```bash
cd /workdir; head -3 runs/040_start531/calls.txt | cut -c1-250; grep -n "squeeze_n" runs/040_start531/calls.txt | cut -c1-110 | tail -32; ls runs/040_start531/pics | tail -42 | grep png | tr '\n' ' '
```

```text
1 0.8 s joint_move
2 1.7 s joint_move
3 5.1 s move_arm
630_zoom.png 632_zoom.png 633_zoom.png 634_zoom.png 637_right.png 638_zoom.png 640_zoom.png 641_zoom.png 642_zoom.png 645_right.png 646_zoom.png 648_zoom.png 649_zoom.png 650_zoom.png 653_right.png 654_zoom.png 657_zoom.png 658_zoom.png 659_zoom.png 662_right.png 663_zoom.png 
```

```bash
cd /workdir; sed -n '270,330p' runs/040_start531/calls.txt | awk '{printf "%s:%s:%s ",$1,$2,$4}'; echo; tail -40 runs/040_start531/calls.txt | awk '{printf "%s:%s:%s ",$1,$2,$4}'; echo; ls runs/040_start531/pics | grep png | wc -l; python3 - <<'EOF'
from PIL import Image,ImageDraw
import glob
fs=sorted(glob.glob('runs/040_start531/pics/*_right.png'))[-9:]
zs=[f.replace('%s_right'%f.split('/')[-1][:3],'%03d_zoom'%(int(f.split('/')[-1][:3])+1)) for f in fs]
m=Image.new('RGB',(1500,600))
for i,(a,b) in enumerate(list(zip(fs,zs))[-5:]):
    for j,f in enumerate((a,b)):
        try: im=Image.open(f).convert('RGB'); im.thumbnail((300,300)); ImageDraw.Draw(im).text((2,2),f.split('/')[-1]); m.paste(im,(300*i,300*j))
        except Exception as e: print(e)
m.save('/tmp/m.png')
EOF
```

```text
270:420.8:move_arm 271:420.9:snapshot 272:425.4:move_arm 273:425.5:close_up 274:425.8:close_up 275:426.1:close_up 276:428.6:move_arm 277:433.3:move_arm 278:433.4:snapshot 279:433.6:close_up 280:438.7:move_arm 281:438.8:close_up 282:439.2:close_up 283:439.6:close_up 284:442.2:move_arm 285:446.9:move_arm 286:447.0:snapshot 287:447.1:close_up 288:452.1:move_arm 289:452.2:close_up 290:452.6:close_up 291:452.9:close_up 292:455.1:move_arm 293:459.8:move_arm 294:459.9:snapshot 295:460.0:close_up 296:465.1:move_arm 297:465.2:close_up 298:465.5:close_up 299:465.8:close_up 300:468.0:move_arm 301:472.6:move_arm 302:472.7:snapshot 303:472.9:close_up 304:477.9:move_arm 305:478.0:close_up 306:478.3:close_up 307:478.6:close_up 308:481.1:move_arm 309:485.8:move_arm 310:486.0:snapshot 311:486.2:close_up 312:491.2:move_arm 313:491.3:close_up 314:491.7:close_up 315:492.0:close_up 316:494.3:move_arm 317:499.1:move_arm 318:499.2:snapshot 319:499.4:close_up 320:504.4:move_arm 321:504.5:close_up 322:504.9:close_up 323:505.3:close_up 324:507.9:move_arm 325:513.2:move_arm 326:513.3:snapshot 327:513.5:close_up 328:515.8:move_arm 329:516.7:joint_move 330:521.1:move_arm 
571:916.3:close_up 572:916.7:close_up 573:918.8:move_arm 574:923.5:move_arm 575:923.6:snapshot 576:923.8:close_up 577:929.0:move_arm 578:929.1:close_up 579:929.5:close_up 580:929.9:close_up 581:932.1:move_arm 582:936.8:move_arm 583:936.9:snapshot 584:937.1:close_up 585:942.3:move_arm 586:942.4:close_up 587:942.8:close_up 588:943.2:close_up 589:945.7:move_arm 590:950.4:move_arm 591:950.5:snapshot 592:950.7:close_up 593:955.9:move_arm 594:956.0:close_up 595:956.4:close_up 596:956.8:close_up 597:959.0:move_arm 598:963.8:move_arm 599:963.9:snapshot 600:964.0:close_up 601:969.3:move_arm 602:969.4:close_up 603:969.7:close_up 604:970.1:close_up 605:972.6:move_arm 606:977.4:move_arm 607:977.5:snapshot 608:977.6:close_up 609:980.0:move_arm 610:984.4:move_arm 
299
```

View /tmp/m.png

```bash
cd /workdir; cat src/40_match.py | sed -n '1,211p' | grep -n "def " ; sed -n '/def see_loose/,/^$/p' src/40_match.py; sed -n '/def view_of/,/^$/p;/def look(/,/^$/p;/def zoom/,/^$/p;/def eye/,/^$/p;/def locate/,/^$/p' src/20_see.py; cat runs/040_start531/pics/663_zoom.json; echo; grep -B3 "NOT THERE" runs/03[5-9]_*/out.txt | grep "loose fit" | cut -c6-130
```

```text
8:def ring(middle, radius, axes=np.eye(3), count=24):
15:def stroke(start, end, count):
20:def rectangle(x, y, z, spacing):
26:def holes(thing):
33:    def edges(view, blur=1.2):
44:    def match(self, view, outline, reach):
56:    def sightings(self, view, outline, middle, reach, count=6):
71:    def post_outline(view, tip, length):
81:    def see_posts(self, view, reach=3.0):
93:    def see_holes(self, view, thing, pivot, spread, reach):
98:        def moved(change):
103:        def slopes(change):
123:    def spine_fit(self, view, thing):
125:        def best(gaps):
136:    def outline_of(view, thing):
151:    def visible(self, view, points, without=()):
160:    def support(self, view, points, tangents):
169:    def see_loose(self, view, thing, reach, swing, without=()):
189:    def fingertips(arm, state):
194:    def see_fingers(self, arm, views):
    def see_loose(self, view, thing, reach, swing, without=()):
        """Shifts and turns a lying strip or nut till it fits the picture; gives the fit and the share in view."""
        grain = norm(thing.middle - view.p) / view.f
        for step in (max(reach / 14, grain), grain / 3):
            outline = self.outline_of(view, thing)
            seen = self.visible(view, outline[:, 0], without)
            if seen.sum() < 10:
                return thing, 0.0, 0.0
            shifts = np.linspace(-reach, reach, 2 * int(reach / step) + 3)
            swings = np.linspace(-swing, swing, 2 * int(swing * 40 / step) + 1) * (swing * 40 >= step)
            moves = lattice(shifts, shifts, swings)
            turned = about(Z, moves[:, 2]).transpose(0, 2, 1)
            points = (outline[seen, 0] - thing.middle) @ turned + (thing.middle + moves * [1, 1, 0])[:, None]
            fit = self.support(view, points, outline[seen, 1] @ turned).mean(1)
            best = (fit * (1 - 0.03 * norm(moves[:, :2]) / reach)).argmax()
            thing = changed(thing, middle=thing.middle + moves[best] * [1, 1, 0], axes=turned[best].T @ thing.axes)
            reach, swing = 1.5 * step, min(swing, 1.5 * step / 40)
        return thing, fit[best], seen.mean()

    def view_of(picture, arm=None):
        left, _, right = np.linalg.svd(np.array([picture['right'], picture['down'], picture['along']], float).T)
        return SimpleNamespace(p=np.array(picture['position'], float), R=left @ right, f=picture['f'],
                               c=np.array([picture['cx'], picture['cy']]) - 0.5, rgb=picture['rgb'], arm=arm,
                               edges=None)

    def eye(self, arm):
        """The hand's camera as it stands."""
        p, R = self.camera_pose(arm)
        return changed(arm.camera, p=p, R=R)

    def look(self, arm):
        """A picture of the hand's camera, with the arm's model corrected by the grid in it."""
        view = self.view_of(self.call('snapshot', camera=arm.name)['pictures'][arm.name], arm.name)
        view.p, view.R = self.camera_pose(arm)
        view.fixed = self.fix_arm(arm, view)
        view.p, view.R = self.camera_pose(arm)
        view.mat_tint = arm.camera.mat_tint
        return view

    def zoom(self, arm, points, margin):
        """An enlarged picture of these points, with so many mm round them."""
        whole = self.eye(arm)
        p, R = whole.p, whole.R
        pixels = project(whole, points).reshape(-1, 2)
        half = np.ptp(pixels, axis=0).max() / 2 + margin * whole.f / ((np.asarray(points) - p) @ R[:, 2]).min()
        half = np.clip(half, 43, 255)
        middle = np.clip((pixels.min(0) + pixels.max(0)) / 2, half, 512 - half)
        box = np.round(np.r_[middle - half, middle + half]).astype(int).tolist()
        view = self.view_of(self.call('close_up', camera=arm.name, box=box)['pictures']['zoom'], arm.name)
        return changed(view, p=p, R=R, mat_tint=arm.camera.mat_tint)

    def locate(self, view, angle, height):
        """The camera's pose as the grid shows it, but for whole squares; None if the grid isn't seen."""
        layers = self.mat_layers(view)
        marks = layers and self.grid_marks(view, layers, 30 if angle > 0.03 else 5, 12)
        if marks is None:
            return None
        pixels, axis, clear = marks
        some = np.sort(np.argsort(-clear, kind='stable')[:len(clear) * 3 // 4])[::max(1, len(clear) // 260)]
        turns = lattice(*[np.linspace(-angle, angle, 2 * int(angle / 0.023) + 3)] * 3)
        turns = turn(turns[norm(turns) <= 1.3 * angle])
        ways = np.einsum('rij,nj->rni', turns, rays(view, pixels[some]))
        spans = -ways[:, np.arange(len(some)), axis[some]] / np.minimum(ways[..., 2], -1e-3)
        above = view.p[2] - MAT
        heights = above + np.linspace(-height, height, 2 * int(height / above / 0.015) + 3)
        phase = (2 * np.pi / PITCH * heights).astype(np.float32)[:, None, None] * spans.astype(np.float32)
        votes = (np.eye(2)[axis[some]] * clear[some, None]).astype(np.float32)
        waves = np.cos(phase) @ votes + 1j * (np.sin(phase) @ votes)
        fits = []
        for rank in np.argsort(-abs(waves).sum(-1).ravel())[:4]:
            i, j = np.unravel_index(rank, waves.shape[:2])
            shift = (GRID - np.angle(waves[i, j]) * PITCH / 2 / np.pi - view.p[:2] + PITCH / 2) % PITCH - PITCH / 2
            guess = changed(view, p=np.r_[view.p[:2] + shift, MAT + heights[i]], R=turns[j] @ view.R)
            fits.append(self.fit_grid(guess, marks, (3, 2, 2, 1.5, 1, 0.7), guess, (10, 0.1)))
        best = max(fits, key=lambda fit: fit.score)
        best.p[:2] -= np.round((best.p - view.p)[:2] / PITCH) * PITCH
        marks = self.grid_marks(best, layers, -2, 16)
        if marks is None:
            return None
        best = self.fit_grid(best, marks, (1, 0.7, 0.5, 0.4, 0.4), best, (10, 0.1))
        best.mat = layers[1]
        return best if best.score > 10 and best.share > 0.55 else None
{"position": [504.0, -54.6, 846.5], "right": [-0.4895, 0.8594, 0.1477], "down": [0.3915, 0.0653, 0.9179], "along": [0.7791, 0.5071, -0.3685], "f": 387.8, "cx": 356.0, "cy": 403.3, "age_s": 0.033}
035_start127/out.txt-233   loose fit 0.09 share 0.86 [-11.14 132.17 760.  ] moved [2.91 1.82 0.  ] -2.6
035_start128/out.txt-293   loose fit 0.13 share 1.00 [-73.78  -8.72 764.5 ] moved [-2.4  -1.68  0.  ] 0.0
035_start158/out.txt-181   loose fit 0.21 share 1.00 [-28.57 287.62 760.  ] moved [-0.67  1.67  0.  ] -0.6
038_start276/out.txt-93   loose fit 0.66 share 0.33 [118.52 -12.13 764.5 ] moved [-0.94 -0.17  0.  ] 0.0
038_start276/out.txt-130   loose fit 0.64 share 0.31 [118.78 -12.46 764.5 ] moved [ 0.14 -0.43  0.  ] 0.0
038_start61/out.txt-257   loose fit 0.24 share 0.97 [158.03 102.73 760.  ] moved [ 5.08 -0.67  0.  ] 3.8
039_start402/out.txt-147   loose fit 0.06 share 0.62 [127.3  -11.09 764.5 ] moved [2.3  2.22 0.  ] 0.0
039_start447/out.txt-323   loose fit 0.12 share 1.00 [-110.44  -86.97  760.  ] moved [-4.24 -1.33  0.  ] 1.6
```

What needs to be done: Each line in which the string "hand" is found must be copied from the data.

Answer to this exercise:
        """The hand's camera as it stands."""
        """A picture of the hand's camera, with the arm's model corrected by the grid in it."""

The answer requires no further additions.